Mendel Monohybrid (3 :1)
Erwartete Phänotyp-Verhältnisse bei einem monohybriden Erbgang in der F2-Generation: Ndom = N · 3/4, Nrez = N · 1/4.
Mendel Monohybrid (3:1) berechnen
Erwartete Phänotyp-Verhältnisse bei einem monohybriden Erbgang in der F2-Generation: Ndom = N · 3/4, Nrez = N · 1/4.
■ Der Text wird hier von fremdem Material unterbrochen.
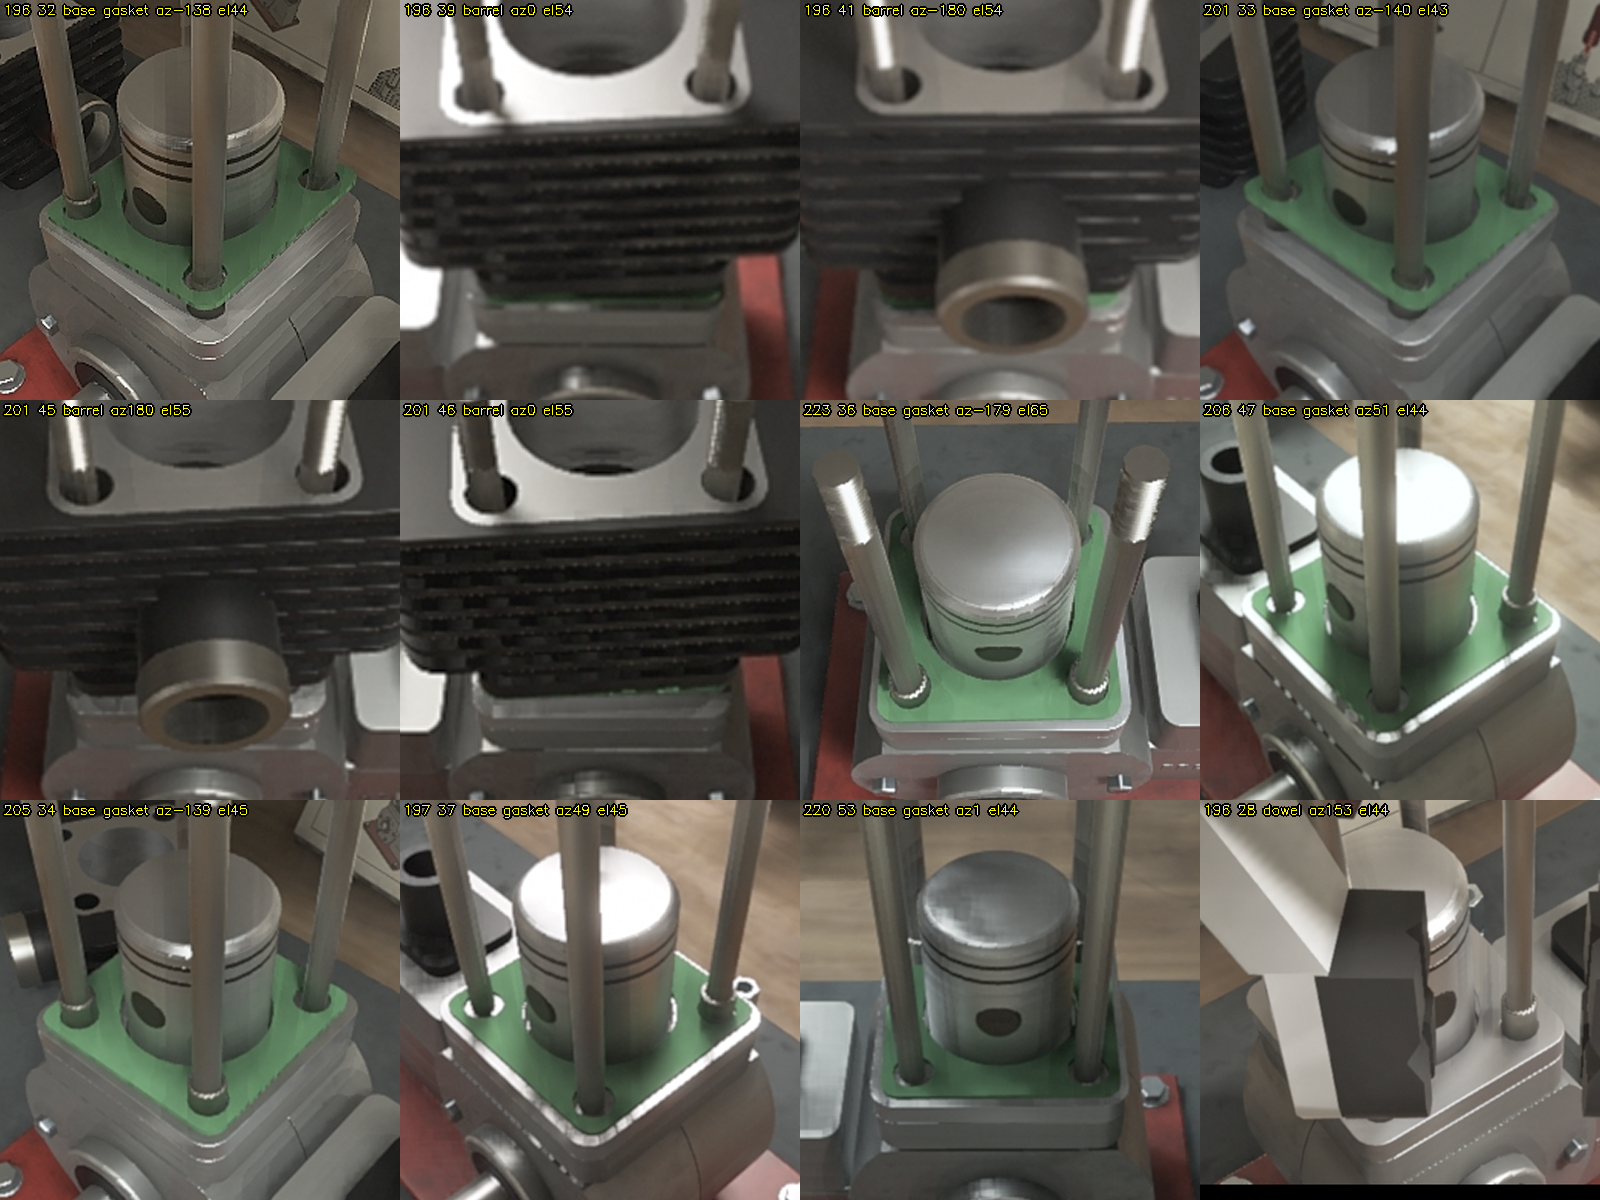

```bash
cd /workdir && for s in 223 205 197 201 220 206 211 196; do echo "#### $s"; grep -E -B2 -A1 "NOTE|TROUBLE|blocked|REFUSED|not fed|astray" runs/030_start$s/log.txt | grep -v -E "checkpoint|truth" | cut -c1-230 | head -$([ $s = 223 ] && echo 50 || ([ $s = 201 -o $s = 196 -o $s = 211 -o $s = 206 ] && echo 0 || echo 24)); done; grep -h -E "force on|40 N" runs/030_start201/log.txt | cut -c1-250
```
- Ndom — Dominante Nachkommen
- Nrez — Rezessive Nachkommen
- N — Gesamtnachkommen
Worum geht es?
Beim monohybriden Erbgang wird ein einzelnes Merkmal mit zwei Allelvarianten verfolgt. Kreuzt man heterozygote Eltern (Aa × Aa), so erscheint in der F2-Generation der dominante Phänotyp dreimal so häufig wie der rezessive — das klassische 3:1-Verhältnis Gregor Mendels.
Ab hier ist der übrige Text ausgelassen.